Kumar Ramanathan, chief marketing officer, Vodafone Essar, understands that the brand can definitely have segmented engagement targeting various income level groups, but not segmented communication.

Anything more than this provided to a small segment of consumers, would be incongruent at the brand level, the obvious reason being that network service is a mass category offering.

Vodafone UK, for instance, has been the title sponsor and official mobile partner of the McLaren Mercedes team since 2007. The brand’s commitment to the Formula One World Championship is in line with the significant appeal for the sport for Vodafone’s customers around the world. Though the sport is considered an elite one,
Ramanathan believes that it reaches out to a very large segment.

Involving its customers from India, Vodafone had Lewis Hamilton of the McLaren Mercedes team, flagging off the McLaren Mercedes – Race to Abu Dhabi promotion in New Delhi in August. Sixteen lucky participants will win a trip to Abu Dhabi to attend the final of the 2009 Formula One Grand Prix season on November 1, 2009. The promotion is being run over 16 rounds.

Waiting for 3G

A significant landmark in the Indian telecom industry would be the much-awaited 3G. With it, the game is set to change drastically in the mobile space. With higher speeds, and plush services such as live streaming of television channels (mobile TV), the SEC A class is undoubtedly to be a beneficiary of the best that 3G would have to offer.

Ramanathan is sure that 3G will make waves in the kind of services network service providers would be able to offer – experience would have a major role to play. Difference in income levels would be the key driver.

The second, and most important factor that comes into consideration while taking specific strata targeting (in this case, SEC A) into account is the spread of costs. The enormous amount of investments in technology, does not allow telecom companies to offer differentiated network. The system and processes have to be geared up for everybody, which does not make it a feasible option to offer any benefit to a particular set of people on the network front.

The two platforms used for interaction on a mobile phone — voice or text (video or MMS) — help a telecom operator determine the usage pattern, as well as the kind of handset the consumer utilises, which proves as a broad indicator of the profile of a mobile user. “It is a window through which we observe our consumers,” reveals Srivastava.

For the rich, it is simply the intensity of the consumption of the services offered, that varies — the usage of services such as voice, text, MMS and, most of all, GPRS (General Packet Radio Service) through mobile handsets by SEC A is comparatively higher compared to other segment of consumers.

At Airtel, there are multiple levels of messaging – text messages are sent in a targeted manner while there is a mix and match of products and services offered. Consumers are offered some products and services based on their profile, as well as their consumption pattern of various products and services.
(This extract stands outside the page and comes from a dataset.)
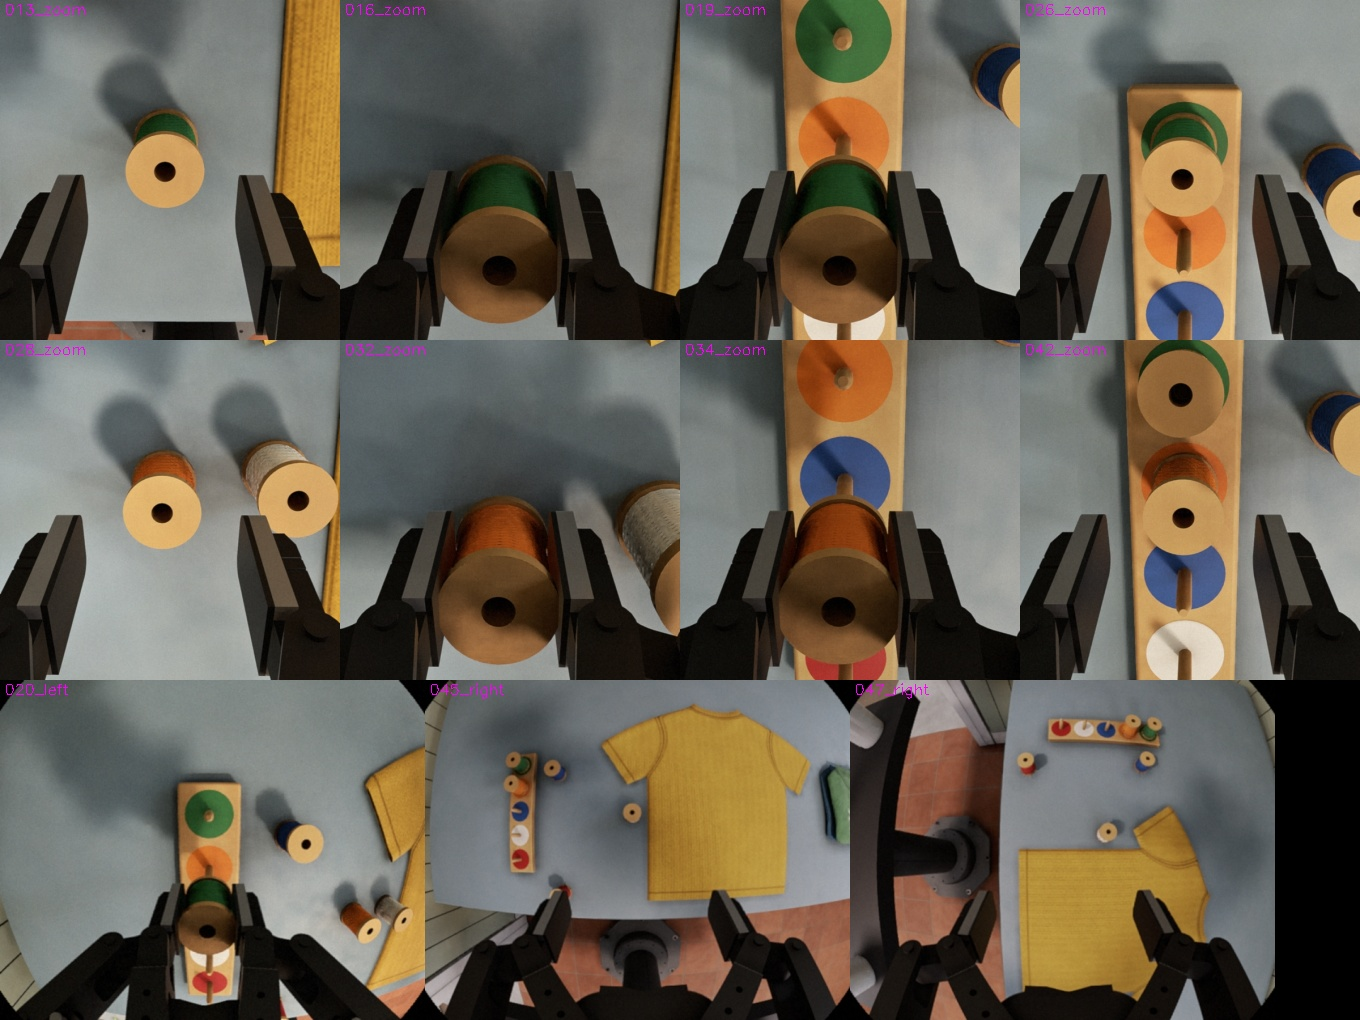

Joshi of Airtel clarifies that “there are no ‘big’ products that are offered by us for consumers with higher incomes. In any case, many more people will be moving into the SEC A classification in the near future, bridging the gap.”

Looking forward to 3G, targeting the SEC A would become easy for telecom operators considering the kind of an upper edge it would bring in. It could also bring in more concerted efforts for getting the plum audience. However, the other rules of the game cannot be overlooked.

It remains a question if SEC A would gain more significance with 3G especially in a mass category product such as network services.